Виктор хотел что-то сказать, но просто кивнул. Я знала: он сдержит свое обещание.
Мне не хотелось уходить, но пока я не могла долго оставаться с любимым.
Ничего! Я подожду. И однажды — совсем скоро — мы снова будем вместе. И никто и ничто больше нас не разлучит.
Труднее всего мне даются одинокие вечера — к счастью, нечастые.
Я провожу их в крохотной однокомнатной квартирке, которую сняла на неопределенный срок. Она расположена неподалеку от Склифа. Я хотела бы поселиться совсем рядом с больницей, но, увы, мое нынешнее жилье — самое близкое к Склифу предложение аренды.
Здесь нет порядка и уюта, которые царят в моем доме в старинном русском городке или в квартире, которую мы раньше делили с Айгюль. Это, скорее, военный лагерь: большинство вещей не распаковано, даже на кухне я использую только холодильник и микроволновку. Я почти не готовлю и похудела так, что фанатки диет повесились бы от зависти.
Я забочусь о своей красоте, как и раньше. Не ради себя — я должна хорошо выглядеть для него, хоть мы видимся пока редко и недолго.

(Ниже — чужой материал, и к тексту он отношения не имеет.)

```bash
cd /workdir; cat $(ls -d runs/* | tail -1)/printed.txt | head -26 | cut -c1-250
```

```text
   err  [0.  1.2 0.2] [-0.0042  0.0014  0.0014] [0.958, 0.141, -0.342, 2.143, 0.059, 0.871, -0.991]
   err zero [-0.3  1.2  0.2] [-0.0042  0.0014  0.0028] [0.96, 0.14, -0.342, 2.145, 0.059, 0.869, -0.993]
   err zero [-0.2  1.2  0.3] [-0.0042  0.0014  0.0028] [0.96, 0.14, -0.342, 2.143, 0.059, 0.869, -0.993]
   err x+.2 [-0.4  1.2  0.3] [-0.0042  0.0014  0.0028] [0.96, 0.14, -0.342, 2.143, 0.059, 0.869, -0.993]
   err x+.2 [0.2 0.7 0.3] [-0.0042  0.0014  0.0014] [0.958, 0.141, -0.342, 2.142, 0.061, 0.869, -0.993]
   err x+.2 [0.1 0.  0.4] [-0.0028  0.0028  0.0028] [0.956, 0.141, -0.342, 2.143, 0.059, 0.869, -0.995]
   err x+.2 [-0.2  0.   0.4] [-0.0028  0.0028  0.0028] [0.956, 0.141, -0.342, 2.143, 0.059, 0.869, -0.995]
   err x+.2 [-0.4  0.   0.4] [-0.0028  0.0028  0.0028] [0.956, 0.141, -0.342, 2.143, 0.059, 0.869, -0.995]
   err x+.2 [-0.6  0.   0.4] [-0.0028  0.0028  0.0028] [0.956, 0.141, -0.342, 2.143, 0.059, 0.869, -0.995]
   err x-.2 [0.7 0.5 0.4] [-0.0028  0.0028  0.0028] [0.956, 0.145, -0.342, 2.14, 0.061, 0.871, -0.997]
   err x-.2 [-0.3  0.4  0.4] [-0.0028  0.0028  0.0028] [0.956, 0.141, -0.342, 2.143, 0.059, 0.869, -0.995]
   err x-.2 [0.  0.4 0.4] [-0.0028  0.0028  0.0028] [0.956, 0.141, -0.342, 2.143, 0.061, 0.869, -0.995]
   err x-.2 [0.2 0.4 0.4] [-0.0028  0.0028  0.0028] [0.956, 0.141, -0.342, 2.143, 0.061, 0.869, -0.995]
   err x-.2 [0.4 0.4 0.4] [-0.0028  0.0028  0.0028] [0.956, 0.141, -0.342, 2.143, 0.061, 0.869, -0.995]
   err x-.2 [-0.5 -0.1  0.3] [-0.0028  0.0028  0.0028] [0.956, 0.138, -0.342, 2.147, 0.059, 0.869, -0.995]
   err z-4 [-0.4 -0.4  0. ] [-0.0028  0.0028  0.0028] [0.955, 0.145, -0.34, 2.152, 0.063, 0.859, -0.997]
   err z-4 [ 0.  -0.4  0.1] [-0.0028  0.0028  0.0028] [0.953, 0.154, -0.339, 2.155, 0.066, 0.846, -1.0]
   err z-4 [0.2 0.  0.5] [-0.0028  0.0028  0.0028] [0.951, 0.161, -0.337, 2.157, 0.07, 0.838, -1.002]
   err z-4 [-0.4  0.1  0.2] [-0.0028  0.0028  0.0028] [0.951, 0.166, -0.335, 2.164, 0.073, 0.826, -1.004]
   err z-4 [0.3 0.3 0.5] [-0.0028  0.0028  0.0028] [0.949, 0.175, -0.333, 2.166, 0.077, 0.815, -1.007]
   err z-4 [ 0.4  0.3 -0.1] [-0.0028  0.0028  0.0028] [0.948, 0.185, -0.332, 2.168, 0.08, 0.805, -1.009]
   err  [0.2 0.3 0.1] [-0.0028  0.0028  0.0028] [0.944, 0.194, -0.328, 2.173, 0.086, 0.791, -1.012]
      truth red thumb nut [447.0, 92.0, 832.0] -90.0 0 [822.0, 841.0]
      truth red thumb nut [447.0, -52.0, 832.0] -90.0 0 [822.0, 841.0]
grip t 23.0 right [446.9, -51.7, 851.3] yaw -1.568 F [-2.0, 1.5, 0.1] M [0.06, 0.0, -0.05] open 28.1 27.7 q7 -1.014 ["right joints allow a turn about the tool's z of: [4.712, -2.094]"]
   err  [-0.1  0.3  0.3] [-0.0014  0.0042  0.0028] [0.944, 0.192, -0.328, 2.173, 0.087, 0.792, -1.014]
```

Впрочем, у меня хватает и других дел помимо ухода за собой. Я навсегда запомнила странный взгляд, которым меня окинул Студнев-пер во время нашей первой встречи после моего возвращения с Цейлона. Я не сразу поняла смысл этого взгляда, но вскоре сообразила: отцу Сычика не нравится, что я оказываюсь рядом, когда с близкими ему людьми случаются несчастья.
Подумав, я решила, что мне это тоже не нравится. К счастью, именно в тот миг на горизонте появились люди, желавшие взять напрокат мои брюлики — не подарок Виктора, а те, что я заработала раньше. Получив деньги и все обдумав, я позвонила Пахомычу и попросила помочь нанять толкового мента или частного сыщика. Тот согласился.
Игорь Рукояткин не выглядел крутым, но оказался очень жестким, толковым и цепким мужиком. Поначалу он, не буду скромничать, офигел от моей внешности, но в последнее время смотрит на меня немного иначе — и, пожалуй, даже более жадно, чем прежде. Мне это приятно, врать не стану. Кроме того, влюбленный пес служит лучше, чем равнодушный. Как бы то ни было, отвечать на его ухаживания я, конечно же, не намерена.
Расследование Рукояткина выявило интересные вещи, о которых Виктору знать пока было рано.
Во-первых, семейный доктор Виктора не исчез в неизвестном направлении, а сгорел в собственном доме через три дня после того, как с моим любимым случилось несчастье. Итальянская полиция выяснила, что доктор был уже мертв, когда его дом загорелся, причем погиб не своей смертью. Значит, Виктору прописали вредные лекарства и поставили неверный диагноз не случайно, а намеренно — надо полагать, за астрономическую сумму. Однако ни на счетах покойного врача, ни среди руин его дома таких денег не нашли.